Meinungsfreiheit an der Universität: „Wir haben nur einen Schnappschuss gemacht“


Zwei Soziologen haben untersucht, wie es unter linken Studierenden um die Meinungsfreiheit steht. Das Ergebnis finden sie teils „besorgniserregend“.

Marija Barišić, Philipp Bovermann | Süddeutsche Zeitung

Weltoffen und liberal, oder? Studierende im Hörsaal (Symbolbild). (Foto: Peter Kneffel/dpa)

Die Soziologen Matthias Revers und Richard Traunmüller haben untersucht, wie tolerant linke Studierende der Goethe-Universität Frankfurt gegenüber Menschen sind, deren Haltungen sie ablehnen. Das Ergebnis: Ein „beträchtlicher Anteil“ der Befragten sei bei gewissen Positionen bereit dazu, die Redefreiheit an der Universität einzuschränken. So solle jemand, der etwa die Auffassung vertrete Homosexualität sei unmoralisch, laut 83 Prozent der Befragten, nicht an der Uni unterrichten dürfen, etwa ein Drittel würde die Bücher einer solchen Person aus der Universitätsbibliothek verbannen. Die Ergebnisse der Studie werden nun kontrovers diskutiert.

SZ: Herr Revers, Herr Traunmüller, zu welchem Gesamtergebnis sind Sie gekommen? Muss man sich um die Meinungsfreiheit sorgen?

Matthias Revers: Konservative Studierende der Gesellschaftswissenschaften an der Universität Frankfurt oder solche, die sich rechts der Mitte identifizieren, haben berichtet, dass sie nur zögerlich oder gar nicht ihre politische Meinung preisgeben. Aber sogar Studierende, die sich links einordnen, spüren diesen Konformitätsdruck. Uns wurde von gewissen Dogmen berichtet, die nicht hinterfragt werden dürfen.

Das soziologische Institut der Universität Frankfurt gilt wegen der Tradition der Frankfurter Schule als besonders links. Auch die meisten Ihrer Befragten verorten sich politisch eher links. Gibt es einen Konformitätsdruck nicht immer dort, wo es eine Mehrheit und eine Minderheit gibt?

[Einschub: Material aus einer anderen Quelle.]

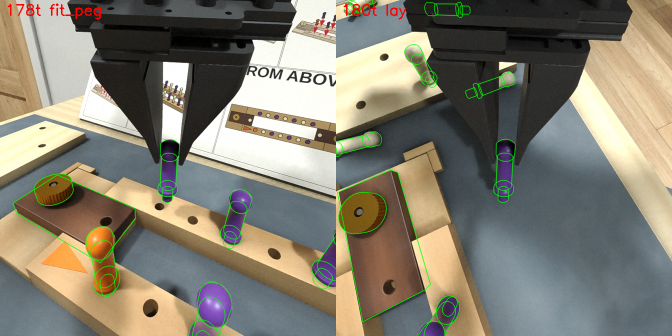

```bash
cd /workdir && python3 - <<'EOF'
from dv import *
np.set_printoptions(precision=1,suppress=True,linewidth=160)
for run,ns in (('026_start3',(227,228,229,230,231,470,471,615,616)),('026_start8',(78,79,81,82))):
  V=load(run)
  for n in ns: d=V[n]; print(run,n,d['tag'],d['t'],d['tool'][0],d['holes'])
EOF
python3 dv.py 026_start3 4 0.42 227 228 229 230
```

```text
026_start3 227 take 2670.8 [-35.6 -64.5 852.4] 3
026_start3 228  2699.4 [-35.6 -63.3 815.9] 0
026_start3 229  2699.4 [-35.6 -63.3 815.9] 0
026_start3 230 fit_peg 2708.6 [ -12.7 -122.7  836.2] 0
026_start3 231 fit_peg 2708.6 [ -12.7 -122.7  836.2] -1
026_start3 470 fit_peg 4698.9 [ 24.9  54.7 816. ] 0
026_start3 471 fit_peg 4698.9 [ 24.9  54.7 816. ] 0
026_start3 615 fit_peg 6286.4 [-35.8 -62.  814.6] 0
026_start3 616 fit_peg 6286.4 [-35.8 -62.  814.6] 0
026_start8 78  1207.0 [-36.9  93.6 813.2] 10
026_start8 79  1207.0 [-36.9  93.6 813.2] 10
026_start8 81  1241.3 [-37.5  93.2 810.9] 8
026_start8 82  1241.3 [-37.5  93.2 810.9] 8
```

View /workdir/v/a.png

Revers: Das Ideal der offenen Diskussion wird an der Uni höher gehalten als im Rest der Gesellschaft: Ideen sollen ausdiskutiert und ihnen mit Argumenten begegnet werden. Aber man sieht eben, dass das nicht der Fall ist.

Richard Traunmüller: Ein Drittel der Studierenden hat das Gefühl, sie könnten in einer Diskussion nicht sagen, was sie wirklich denken. Außerdem hat ein Teil der Studierenden angegeben, sie seien nicht bereit, an der Universität kontroverse Redner zu akzeptieren, je nach Thema waren das zwischen 31 und 66 Prozent.